Rif1 and Rif2 Inhibit Localization of Tel1 to DNA Ends

Yukinori Hirano, Kenzo Fukunaga, Katsunori Sugimoto

Research output: Contribution to journalArticlepeer-review

98 Scopus citations

Abstract

Chromosome ends, known as telomeres, have to be distinguished from DNA double-strand breaks (DSBs) that activate the DNA-damage checkpoint. In budding yeast, the ATM homolog Tel1 associates preferentially with short telomeres and promotes telomere addition. Here, we show that the telomeric proteins Rif1 and Rif2 attenuate Tel1 recruitment to DNA ends through distinct mechanisms. Both Rif1 and Rif2 inhibit the localization of Tel1, but not the Mre11-Rad50-Xrs2 (MRX) complex, to adjacent DNA ends.

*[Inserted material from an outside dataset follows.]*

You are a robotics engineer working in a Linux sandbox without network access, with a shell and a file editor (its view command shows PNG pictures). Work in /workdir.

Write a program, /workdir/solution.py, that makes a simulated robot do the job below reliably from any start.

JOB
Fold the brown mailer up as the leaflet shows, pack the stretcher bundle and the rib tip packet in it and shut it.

Rif1 function is weaker at short telomeric repeats compared with Rif2 function and is partly dependent on Rif2. Rif2 competes with Tel1 for binding to the C terminus of Xrs2. Once Tel1 is delocalized, MRX does not associate efficiently with Rap1-covered DNA ends. These results reveal a mechanism by which telomeric DNA sequences mask DNA ends from Tel1 recognition for the regulation of telomere length.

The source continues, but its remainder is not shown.